Oldest Kid In The Room
This summer brought things full circle to me.
I remember being excited about setting up an account on a website I just discovered and getting irritated when I found out that the service required me to be at least 18 years old.
I thought: I’m only a couple of years away from that age. Why should I be treated like a child?
At that age, I had to pick the subjects which would define my academic path and even career, so why shouldn’t I be able to sign up for some free website?
That doesn't feel like a long time ago.
But now, I’m a year away from graduating and having the student excuse/badge/shield taken away from me.
And lately, I saw a couple of people pause when I told them my age.
One of them was a stranger who worked at the office near my Bible Study office. I came to the office on the wrong day and wondered where everybody was. So, I used the nearby office as a temporary refuge. It turned out that one of the employees there was a fan of my sand artwork online.

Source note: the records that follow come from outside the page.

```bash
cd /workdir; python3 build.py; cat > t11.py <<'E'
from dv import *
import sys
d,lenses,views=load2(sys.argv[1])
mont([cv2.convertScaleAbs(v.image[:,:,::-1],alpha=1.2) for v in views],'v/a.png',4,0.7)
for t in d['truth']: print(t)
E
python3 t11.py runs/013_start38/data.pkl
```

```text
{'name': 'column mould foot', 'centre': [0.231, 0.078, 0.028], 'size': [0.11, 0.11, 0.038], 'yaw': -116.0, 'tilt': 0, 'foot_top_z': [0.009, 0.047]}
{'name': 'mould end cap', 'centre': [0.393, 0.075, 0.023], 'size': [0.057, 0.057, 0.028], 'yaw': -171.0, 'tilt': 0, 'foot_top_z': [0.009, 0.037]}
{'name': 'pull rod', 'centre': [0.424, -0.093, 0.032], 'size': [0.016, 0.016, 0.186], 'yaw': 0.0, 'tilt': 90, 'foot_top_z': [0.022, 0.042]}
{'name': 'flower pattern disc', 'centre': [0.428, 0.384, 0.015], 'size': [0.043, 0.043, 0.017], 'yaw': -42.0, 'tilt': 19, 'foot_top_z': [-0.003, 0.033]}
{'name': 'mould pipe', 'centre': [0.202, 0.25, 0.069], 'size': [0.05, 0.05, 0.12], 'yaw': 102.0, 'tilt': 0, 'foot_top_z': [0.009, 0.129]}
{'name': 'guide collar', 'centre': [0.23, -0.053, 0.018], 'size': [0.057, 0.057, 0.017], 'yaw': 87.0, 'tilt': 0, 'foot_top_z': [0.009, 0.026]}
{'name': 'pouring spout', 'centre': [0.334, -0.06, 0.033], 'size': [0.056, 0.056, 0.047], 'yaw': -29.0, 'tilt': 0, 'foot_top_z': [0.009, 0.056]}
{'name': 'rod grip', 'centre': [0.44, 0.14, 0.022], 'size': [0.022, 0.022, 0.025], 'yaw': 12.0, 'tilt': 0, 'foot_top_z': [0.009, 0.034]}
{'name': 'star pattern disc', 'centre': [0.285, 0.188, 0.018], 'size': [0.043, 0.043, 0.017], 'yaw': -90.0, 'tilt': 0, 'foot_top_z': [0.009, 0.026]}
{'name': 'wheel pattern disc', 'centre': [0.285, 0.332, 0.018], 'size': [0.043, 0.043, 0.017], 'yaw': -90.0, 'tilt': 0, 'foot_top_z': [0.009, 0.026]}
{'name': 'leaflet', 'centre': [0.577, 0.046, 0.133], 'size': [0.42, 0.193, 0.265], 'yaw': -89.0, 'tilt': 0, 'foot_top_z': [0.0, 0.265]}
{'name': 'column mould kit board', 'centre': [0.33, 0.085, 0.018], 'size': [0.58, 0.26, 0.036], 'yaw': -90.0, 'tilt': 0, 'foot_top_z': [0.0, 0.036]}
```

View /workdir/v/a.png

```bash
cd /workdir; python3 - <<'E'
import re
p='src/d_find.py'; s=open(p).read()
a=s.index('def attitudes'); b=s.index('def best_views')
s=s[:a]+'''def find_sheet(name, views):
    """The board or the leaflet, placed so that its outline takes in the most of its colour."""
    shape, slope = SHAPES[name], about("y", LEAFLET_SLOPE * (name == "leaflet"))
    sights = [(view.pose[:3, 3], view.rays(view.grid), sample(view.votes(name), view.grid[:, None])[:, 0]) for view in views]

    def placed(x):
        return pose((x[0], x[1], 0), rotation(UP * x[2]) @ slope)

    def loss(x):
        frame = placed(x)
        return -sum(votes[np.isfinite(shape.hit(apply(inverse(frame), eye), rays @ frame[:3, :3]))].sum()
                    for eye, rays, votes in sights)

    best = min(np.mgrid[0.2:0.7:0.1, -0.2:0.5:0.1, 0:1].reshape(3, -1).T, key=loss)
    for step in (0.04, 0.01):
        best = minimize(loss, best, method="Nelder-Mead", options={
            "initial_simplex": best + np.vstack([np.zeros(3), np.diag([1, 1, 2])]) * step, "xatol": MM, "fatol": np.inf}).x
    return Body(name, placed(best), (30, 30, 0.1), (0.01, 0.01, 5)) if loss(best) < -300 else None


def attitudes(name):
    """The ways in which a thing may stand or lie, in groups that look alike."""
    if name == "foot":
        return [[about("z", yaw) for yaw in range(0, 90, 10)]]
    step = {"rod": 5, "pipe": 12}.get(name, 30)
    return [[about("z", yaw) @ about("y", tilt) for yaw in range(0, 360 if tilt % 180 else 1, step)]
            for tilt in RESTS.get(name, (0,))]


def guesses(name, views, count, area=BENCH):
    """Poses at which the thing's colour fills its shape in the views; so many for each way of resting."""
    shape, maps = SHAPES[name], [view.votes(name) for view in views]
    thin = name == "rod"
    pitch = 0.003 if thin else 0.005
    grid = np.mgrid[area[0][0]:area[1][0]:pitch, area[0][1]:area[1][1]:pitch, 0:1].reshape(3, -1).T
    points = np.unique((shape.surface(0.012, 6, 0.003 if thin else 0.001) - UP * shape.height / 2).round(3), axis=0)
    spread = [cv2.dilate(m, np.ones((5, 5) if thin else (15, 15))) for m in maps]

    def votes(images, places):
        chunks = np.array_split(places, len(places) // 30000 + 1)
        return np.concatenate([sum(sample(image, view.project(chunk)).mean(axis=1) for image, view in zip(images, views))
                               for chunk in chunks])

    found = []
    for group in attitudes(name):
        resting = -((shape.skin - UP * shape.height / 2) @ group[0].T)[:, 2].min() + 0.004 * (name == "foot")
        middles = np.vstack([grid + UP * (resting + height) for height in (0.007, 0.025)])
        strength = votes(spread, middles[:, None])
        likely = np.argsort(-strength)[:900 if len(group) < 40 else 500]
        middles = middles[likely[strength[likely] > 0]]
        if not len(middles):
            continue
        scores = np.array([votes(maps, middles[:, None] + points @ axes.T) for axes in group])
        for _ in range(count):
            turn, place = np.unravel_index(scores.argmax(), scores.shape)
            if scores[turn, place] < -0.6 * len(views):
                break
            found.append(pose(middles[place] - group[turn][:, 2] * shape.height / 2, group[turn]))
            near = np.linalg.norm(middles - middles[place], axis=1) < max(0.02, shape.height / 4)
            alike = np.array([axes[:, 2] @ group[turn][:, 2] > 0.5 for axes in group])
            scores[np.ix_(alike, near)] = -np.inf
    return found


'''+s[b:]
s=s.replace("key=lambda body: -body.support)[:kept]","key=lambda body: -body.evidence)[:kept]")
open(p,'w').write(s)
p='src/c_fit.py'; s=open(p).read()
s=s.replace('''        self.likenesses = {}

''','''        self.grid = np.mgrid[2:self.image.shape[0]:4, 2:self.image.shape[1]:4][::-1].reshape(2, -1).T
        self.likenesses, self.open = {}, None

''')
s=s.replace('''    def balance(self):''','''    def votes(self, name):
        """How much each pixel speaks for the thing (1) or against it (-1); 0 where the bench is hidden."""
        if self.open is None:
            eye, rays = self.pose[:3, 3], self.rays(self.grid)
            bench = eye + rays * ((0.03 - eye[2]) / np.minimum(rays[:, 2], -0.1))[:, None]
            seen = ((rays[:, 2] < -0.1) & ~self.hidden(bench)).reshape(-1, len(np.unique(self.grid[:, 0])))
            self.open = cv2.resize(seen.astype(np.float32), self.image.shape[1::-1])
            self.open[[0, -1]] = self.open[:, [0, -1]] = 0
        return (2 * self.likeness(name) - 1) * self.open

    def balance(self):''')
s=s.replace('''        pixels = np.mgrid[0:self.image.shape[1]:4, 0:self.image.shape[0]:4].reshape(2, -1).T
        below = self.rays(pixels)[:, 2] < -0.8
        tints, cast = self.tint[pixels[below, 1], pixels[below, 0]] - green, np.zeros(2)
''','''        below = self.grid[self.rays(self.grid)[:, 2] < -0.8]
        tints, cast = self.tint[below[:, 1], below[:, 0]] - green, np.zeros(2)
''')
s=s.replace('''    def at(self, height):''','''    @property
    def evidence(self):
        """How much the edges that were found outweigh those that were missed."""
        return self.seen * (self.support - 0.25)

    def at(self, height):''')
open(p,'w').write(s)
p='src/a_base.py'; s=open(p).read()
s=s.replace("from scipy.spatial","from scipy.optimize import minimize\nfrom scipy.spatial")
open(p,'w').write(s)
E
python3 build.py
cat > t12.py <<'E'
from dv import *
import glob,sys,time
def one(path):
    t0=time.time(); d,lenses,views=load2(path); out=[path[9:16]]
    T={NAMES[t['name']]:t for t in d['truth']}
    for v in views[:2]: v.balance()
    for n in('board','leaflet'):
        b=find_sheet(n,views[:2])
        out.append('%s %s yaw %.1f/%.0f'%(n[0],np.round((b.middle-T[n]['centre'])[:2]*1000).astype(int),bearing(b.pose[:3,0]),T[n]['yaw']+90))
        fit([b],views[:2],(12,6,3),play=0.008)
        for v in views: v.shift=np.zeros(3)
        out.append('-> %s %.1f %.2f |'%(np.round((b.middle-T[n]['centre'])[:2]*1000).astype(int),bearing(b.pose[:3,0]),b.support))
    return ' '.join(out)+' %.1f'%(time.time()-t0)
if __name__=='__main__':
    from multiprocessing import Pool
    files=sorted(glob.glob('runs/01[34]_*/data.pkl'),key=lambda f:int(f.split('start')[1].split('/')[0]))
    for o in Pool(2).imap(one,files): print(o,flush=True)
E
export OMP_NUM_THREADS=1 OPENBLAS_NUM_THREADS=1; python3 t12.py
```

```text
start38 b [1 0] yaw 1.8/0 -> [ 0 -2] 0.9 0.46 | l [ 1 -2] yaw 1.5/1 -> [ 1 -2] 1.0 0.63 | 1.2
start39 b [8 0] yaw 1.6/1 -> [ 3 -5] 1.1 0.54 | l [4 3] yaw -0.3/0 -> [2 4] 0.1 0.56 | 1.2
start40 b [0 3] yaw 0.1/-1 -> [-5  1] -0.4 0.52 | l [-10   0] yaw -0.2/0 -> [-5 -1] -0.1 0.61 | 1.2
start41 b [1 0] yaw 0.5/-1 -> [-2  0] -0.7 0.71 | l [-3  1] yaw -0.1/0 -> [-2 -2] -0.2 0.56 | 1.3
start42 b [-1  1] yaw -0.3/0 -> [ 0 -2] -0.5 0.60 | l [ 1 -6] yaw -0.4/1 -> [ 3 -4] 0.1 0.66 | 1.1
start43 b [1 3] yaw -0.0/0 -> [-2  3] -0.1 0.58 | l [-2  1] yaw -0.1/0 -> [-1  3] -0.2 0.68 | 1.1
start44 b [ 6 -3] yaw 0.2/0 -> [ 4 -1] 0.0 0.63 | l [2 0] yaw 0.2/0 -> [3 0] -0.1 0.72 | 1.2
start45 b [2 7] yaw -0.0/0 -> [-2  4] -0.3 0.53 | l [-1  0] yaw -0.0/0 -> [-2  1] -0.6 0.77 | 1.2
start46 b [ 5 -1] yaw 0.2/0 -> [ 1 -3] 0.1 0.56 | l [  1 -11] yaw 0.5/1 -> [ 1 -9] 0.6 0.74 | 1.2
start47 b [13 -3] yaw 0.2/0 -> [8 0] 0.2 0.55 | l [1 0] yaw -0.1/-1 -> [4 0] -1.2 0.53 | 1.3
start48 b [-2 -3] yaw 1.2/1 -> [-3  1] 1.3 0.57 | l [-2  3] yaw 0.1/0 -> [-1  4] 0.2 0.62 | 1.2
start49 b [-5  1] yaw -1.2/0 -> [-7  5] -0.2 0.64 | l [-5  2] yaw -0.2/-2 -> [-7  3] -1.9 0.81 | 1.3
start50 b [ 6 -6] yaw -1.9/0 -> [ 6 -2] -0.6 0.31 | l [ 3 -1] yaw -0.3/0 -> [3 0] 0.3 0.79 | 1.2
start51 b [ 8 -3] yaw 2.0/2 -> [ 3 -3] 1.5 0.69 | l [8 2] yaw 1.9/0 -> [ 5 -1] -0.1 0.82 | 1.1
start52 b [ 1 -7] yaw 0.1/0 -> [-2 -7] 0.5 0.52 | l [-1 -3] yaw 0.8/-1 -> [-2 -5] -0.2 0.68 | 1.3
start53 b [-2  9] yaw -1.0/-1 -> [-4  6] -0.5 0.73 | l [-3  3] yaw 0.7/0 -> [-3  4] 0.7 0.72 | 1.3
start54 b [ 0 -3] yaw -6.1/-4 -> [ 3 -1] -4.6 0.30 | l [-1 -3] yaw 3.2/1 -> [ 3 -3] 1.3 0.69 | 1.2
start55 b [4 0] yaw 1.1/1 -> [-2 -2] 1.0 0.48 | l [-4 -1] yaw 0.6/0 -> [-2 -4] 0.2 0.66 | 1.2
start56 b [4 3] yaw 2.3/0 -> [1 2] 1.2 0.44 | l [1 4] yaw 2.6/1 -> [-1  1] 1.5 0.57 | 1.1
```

Then, she casually asked how old I was.
I told her. 23.
Even the digits sit there cool and sturdy next to each other. I like that number almost as much as I like I like the number 32.
But I don’t know whether she was shocked, confused, or embarrassed to have asked such a big girl her age, but there was a pause there.
I tried to keep the conversation going by saying that I may look younger than I was. She’s not the first person to assume I was still a teenager. She told me that was a good thing, and I doubted it.
I guess that trying to defy time is an international women’s thing.
That’s probably why we complement each other by saying we still look like children.
Recently, when someone asked my age on a Telegram writers’ group and I dropped the number. The person sent a sticker and called me mommy.
I am one of the oldest folks in that group. One of the group’s founders was still in high school when I met her.
And to me, the highlight of getting older is being able to pass on what I learned from my extra years of existing. I can find myself in settings where everyone is a younger young adult who sound so much older.
But I already know that in the future, I'll probably envy the routine I'm leading now.
I’m not in a workforce that involves sucking up to management. I’m not in school sucking up to bigger universities.
I’m enjoying the last days of my summer break and preparing an escape route from my current course in this limbo state. I'm trying to just sit my ass down and get to work.
And I wish I hadn’t come up with so many excuses about my unfortunate identity or location six or seven years ago. I wish the 18-year-old me sat her ass down and gotten to work on the things she enjoys doing.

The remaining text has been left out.